Dieses Thema im Forum "Absolutismus und Aufklärung (1648-1789)" wurde erstellt von hmirijam, 13. März 2009.

  1. hmirijam

    hmirijam Neues Mitglied

    hallo:winke:
    ich muss in einer woche meine GFS in geschichte abgeben .und dazu müsste ich die unterschiede des absolutismus zwischen Frankreich und Deutschland wissen .Möglichs als stichworte.Bedanke mich jetzt schon mal für jede antwort.
    lg mirijam
     
  2. AnDro

    AnDro Neues Mitglied

    Kann man nicht so einfach darstellen. Gab damals ja kein Deutschland sondern viele Kleinstaaten mit unterschiedlichen Formen des Absolutismus. Du könntest es einfacher machen wenn du den französischen Absolutismus mit dem aufgeklärten preußischen Absolutismus vergleichst. Kannst auch Österreich dazu nehmen, dort galt auch der aufgeklärte Absolutismus.
    Absolutismus ? Wikipedia

     
  3. hmirijam

    hmirijam Neues Mitglied

    danke...sorry das ich fargen muss aber ich weiß leider nicht wo Preußen liegt ,denn mein Thema ist Absolutismus und Barock im Südwesten Deutschland ...und ich möchte halt extra auf einer Folie eine Tabelle mit den unterschieden machen...
    lg mirijam
     
  4. Scorpio

    Scorpio Aktives Mitglied


    Ob sich der Herrscher als aufgeklärter Monarch feiern lässt wie Friedrich II. von Preußen, Katherina II. oder Joseph II. und mit Voltaire und anderen Geistesgrößen korrespondiert oder sich als Autokrat wie Louis XIV. oder Peter I. gebärdet, hat doch im Grunde genommen für die Untertanen praktisch kaum einen Unterschied gemacht, denn die Reformen fielen überall spärlich aus, in Preußen wie in Österreich.
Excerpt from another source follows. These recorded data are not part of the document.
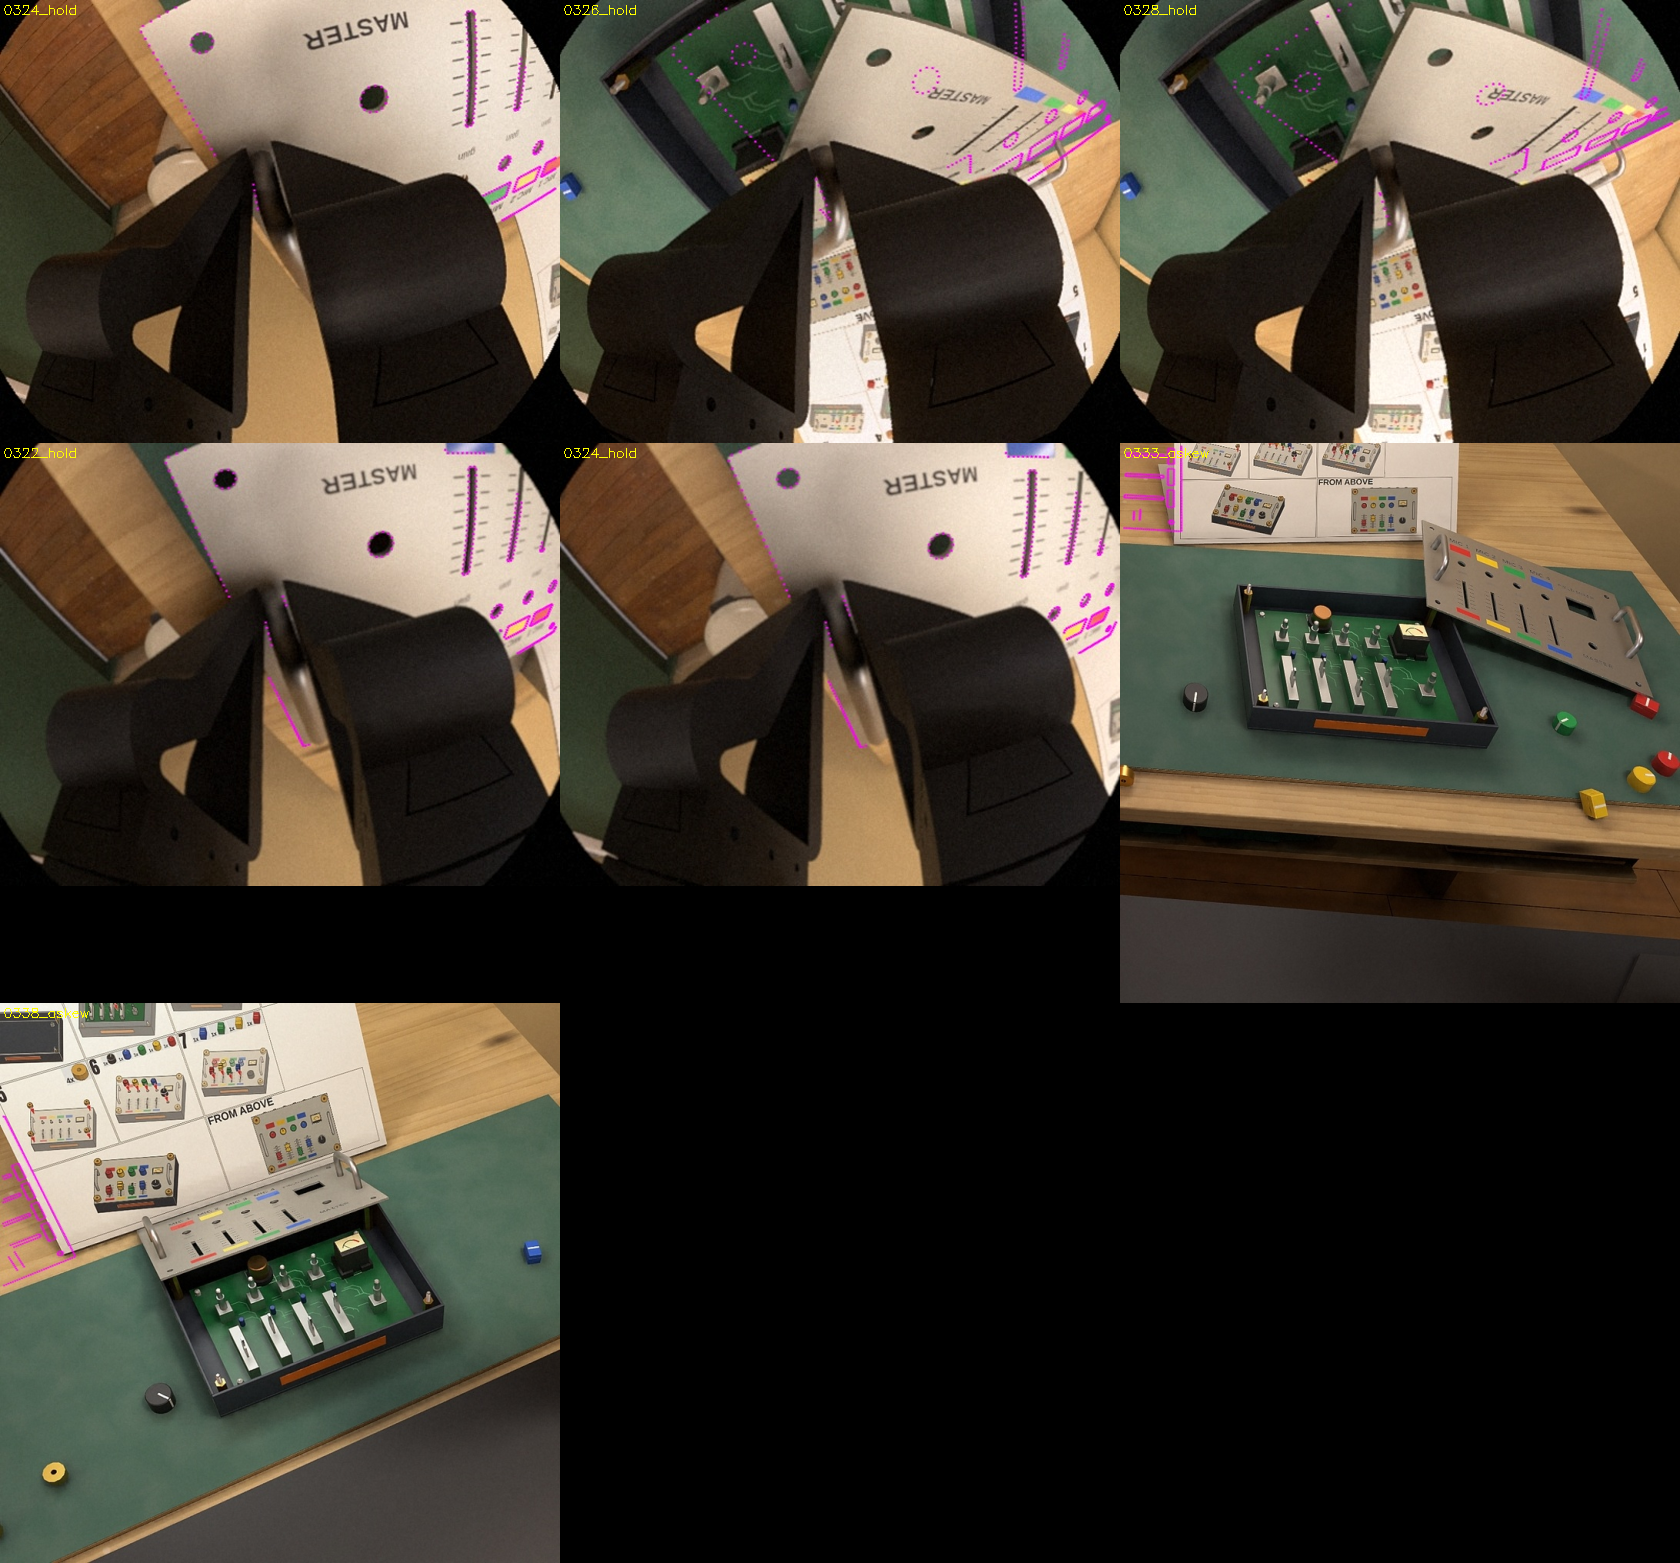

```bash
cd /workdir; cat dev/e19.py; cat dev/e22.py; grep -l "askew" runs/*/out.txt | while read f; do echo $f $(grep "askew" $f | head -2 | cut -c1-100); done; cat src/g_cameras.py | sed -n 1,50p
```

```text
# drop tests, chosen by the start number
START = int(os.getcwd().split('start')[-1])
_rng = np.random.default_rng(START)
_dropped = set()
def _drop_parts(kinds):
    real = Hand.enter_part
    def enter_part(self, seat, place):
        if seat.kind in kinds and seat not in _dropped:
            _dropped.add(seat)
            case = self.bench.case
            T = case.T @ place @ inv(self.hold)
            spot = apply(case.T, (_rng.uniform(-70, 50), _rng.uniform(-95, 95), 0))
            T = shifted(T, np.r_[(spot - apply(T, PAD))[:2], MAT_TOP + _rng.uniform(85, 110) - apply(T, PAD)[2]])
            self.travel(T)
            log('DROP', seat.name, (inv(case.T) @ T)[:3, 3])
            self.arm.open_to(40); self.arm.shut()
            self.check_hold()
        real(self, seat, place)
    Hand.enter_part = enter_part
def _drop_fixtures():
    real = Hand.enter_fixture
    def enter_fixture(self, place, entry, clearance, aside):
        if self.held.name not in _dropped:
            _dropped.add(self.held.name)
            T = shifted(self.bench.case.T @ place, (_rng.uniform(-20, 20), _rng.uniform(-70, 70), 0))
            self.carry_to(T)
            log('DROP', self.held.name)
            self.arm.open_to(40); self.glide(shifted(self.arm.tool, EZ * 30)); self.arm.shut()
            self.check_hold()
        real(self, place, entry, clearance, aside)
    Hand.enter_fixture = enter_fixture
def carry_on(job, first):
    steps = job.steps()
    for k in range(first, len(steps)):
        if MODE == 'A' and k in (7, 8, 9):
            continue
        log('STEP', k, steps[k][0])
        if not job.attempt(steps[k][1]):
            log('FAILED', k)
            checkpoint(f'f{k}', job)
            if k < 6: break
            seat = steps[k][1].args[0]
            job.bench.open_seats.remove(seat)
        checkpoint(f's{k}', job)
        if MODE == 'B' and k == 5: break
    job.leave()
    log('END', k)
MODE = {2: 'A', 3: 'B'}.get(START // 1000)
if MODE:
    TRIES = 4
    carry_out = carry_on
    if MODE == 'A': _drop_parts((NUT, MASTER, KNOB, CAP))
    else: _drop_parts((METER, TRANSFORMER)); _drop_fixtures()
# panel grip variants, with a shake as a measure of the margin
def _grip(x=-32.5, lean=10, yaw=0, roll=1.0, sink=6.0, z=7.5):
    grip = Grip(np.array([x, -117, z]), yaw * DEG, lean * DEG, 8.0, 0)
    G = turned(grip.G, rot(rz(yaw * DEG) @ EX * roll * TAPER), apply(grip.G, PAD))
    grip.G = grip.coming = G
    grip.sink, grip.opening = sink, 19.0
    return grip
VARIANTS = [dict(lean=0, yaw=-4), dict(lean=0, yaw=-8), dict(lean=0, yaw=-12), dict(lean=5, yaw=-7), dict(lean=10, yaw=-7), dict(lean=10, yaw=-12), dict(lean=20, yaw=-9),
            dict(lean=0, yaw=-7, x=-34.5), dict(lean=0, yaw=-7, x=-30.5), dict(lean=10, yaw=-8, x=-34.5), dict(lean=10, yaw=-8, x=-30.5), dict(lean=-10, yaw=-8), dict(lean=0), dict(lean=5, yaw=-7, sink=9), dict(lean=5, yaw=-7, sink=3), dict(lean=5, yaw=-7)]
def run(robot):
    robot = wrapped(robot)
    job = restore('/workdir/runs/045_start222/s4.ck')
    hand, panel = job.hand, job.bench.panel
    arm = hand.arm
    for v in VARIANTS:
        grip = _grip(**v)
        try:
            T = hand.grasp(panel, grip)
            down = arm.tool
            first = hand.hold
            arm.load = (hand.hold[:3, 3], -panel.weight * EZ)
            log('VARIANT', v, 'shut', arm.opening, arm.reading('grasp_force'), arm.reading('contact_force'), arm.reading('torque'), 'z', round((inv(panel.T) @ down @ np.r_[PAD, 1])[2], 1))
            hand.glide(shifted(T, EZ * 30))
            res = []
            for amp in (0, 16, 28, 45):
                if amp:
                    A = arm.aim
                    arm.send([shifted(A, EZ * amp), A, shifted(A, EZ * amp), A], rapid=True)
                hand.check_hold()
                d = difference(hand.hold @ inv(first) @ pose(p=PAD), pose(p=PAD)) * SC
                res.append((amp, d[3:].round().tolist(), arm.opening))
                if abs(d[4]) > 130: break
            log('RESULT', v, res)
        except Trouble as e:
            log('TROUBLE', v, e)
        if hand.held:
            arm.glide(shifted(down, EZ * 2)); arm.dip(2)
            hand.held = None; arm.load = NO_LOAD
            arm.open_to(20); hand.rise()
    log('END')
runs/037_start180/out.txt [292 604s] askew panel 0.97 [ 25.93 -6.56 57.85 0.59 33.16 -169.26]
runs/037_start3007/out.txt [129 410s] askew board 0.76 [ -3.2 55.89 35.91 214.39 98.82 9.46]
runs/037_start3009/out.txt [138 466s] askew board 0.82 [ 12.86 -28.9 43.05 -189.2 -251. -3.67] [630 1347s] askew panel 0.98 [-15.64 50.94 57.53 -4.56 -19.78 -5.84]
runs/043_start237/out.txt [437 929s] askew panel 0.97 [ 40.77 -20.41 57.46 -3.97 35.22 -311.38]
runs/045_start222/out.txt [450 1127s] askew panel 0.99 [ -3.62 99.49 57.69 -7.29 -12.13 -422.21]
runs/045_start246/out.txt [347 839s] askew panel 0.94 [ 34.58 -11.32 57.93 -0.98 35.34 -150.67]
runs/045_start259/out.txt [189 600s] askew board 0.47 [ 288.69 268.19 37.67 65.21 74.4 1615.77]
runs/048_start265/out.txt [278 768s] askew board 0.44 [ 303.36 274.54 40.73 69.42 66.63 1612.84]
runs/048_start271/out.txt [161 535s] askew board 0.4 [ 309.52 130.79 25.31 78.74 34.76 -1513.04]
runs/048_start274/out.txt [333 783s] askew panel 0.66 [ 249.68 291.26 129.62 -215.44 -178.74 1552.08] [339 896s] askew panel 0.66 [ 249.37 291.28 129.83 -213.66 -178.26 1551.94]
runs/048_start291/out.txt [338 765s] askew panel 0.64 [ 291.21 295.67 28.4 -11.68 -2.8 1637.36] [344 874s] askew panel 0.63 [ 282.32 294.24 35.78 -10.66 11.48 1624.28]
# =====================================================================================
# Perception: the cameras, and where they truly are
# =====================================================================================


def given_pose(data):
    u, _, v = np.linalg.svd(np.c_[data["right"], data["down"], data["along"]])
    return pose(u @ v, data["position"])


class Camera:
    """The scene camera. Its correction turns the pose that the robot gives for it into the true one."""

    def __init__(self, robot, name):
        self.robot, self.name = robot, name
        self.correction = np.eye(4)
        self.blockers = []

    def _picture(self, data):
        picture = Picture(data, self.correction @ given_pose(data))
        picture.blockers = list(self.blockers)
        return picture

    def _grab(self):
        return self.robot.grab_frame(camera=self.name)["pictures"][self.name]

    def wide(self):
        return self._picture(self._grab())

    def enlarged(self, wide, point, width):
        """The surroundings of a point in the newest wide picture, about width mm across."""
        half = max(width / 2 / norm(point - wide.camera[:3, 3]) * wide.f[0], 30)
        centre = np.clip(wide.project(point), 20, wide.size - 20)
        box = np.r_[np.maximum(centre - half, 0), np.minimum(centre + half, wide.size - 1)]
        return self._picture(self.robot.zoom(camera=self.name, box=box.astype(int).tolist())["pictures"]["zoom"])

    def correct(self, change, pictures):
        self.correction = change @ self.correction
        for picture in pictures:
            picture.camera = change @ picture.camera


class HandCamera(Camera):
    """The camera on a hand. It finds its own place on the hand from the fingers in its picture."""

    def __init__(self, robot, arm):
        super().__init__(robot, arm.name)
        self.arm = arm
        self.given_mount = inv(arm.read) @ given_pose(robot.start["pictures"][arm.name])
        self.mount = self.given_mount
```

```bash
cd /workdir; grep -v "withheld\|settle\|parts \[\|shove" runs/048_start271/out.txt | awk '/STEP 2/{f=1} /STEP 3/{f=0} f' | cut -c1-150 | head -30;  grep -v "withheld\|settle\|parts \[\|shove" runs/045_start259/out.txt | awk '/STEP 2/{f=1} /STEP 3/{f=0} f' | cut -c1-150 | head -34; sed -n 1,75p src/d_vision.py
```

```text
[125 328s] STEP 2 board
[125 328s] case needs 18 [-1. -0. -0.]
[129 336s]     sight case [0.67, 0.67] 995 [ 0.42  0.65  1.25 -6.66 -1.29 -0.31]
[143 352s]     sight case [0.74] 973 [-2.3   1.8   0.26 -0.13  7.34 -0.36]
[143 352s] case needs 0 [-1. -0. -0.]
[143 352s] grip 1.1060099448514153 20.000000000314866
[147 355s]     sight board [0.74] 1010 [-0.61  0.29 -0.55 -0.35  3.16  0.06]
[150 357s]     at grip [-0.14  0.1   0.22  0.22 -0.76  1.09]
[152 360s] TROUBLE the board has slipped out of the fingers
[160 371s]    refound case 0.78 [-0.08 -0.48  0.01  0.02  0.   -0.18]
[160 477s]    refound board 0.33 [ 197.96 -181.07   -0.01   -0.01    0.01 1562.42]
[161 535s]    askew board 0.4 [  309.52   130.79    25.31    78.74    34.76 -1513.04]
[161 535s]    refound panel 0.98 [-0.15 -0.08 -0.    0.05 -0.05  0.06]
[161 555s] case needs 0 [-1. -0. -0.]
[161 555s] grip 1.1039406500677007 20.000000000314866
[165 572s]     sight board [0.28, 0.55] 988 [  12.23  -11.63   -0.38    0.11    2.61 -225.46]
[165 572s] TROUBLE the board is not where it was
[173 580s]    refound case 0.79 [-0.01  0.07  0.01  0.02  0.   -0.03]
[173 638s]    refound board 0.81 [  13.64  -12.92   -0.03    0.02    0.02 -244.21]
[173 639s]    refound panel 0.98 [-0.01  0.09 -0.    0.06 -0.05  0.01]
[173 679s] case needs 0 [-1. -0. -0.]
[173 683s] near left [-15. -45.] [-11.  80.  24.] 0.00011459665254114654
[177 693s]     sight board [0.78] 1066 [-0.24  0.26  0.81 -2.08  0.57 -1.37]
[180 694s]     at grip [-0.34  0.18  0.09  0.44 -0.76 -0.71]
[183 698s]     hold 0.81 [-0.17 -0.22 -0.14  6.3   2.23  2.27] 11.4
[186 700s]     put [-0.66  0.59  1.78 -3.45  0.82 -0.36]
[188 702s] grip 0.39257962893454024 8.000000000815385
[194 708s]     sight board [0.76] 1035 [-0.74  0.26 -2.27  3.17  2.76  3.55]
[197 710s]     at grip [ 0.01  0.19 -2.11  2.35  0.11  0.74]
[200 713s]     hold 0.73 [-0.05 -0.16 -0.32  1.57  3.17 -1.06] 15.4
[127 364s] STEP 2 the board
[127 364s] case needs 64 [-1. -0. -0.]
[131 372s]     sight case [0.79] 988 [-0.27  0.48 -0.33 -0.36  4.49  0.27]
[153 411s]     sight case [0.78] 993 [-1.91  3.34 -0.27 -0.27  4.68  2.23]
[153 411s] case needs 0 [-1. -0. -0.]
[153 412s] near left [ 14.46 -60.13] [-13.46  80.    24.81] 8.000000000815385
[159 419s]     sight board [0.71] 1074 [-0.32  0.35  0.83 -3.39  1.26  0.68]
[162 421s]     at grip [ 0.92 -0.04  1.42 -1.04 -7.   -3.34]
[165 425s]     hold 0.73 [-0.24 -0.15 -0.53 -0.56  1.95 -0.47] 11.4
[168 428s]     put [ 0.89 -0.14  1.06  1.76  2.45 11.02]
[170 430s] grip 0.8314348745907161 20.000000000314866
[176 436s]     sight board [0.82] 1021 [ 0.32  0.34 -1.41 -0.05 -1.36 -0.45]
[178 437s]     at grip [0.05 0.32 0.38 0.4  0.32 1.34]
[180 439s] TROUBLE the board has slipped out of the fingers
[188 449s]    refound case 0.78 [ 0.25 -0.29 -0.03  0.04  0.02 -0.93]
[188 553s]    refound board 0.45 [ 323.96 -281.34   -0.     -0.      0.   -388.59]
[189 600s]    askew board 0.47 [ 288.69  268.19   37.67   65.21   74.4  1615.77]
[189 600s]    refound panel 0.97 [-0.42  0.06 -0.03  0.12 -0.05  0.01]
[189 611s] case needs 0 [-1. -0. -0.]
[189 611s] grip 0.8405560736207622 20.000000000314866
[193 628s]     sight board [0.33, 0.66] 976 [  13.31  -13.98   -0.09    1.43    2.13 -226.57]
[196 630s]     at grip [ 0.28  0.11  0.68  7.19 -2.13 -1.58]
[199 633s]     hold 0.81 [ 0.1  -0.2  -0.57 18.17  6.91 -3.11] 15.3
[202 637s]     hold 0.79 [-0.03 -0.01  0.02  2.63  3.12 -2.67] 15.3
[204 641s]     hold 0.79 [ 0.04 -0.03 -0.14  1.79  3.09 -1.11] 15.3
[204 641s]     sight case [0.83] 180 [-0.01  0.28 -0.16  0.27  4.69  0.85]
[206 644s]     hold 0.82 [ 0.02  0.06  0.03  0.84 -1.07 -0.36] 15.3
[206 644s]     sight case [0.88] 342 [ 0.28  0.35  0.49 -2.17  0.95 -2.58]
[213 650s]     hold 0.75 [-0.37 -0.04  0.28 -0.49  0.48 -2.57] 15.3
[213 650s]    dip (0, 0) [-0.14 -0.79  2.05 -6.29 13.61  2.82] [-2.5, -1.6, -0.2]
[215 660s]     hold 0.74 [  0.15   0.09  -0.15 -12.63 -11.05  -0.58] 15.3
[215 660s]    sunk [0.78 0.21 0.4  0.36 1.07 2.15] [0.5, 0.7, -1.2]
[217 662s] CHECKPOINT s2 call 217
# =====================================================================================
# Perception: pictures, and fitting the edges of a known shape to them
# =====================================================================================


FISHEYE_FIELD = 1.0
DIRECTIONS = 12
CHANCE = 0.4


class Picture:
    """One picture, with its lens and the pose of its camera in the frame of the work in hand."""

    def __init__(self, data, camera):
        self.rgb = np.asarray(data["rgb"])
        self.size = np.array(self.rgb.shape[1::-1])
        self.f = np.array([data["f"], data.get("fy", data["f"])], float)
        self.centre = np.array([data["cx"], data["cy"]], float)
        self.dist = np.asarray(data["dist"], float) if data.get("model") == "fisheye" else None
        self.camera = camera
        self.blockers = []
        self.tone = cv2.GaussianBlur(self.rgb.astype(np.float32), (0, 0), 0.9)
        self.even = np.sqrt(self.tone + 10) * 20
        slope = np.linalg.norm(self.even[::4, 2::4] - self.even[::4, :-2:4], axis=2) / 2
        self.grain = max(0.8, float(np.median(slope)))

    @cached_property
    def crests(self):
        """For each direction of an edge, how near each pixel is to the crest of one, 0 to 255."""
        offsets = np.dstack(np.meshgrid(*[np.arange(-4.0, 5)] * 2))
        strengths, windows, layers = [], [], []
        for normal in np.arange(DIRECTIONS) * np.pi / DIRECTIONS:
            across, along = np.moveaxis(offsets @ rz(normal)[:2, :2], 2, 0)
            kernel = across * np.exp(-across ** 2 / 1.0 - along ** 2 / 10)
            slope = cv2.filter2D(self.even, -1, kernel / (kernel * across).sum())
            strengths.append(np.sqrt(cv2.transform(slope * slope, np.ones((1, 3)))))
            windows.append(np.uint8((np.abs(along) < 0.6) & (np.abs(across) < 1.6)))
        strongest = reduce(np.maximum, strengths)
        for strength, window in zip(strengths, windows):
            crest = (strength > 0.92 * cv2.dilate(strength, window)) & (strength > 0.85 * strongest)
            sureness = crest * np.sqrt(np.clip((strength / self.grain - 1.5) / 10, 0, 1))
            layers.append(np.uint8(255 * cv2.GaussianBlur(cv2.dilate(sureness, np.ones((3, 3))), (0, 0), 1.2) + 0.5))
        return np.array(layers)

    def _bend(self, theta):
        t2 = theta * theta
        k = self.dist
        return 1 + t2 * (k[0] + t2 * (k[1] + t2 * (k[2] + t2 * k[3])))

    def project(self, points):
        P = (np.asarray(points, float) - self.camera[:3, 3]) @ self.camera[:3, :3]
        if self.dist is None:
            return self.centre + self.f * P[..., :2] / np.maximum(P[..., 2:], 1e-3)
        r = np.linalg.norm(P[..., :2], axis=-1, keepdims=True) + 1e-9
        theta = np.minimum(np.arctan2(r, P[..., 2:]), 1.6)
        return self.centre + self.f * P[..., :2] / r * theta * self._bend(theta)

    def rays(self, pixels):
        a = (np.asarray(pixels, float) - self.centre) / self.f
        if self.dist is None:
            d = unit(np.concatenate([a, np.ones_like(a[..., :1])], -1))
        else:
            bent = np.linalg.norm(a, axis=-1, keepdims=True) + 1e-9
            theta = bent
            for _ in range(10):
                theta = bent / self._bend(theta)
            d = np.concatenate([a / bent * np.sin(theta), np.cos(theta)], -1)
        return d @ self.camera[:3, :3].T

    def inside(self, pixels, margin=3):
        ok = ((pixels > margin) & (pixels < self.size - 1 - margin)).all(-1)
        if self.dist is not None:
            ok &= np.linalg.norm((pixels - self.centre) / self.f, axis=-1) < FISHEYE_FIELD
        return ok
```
    Die Leibeigenschaft wurde in Erbuntertänigkeit abgemildert, doch der Preußenkönig gab unumwunden zu, dass die Lage der Bauern in Oberschlesien, außer auf königlichen Domänen, der von Sklaven glich. Wirkliche Religionsfreiheit gab es nicht, Andersgläubige waren nicht gleichgestellt, sondern wurden bestenfalls geduldet, in der Regel mussten sie dafür teuer bezahlen wie der preußische Schutzjude Moses Mendelsohn.


    Die Abschaffung der Folter in Preußen war tatsächlich modern, und der Preußenkönig war damit seiner Zeit voraus. Doch gegen Räuber konnte die Folter nach wie vor angewendet werden. Die brutale Behandlung der einfachen Soldaten, mehrmaliges Spießrutenlaufen bis das Fleisch in Fetzen vom Rücken hing, wurde von Friedrich II. nie abgeschafft.

    Von einer wirklichen Bauernbefreiung konnte man erst nach der Französischen Revolution sprechen. Den Anspruch, erster Diener des Staates zu sein, hätten Peter I. und Louis XIV. jederzeit unterschrieben und beide waren sehr fleißige Bürokraten. Peter war in vielem sehr modern, er verabscheute Pomp, war volksnah und beförderte fähige Leute unabhängig von Geburt, nur nach Verdienst. Er wünschte sich sogar Untertanen, die selbstständig waren und wagten, ihn zu kritisieren. Er drängte die Kirche zurück und betonte, dass auch ein Monarch sich an Gesetze halten müsse.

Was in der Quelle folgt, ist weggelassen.